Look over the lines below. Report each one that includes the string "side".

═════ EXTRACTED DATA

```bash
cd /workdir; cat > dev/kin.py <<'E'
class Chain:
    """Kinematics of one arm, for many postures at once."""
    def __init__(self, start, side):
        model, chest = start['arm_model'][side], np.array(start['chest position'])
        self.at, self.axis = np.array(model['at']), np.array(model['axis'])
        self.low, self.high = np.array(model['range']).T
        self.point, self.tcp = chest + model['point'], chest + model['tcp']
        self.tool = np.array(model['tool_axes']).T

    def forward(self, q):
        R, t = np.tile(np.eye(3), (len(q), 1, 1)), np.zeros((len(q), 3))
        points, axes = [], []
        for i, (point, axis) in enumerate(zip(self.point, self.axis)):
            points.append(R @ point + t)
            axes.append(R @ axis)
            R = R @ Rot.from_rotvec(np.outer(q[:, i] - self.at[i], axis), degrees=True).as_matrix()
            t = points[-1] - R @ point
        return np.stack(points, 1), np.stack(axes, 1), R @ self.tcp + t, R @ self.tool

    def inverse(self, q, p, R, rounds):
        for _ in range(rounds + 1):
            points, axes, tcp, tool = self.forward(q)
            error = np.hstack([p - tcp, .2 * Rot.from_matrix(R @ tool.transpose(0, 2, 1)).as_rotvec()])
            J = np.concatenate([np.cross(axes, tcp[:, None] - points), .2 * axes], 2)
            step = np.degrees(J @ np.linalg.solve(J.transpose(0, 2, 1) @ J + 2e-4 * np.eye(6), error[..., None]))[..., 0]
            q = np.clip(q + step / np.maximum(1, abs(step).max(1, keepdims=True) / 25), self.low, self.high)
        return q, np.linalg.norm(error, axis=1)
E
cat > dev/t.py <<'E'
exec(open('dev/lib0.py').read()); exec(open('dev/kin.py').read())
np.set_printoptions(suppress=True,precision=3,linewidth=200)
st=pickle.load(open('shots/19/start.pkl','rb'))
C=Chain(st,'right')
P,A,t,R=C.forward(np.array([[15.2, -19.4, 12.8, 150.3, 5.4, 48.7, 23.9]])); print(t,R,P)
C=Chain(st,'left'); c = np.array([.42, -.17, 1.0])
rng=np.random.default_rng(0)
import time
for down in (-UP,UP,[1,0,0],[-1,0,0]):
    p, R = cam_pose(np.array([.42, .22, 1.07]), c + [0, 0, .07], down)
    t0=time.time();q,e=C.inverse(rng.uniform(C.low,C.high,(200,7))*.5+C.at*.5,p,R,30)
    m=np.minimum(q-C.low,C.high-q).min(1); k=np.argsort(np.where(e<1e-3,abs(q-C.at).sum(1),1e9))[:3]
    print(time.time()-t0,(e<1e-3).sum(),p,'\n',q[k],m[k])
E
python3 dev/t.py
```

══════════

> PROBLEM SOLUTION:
    def __init__(self, start, side):
        model, chest = start['arm_model'][side], np.array(start['chest position'])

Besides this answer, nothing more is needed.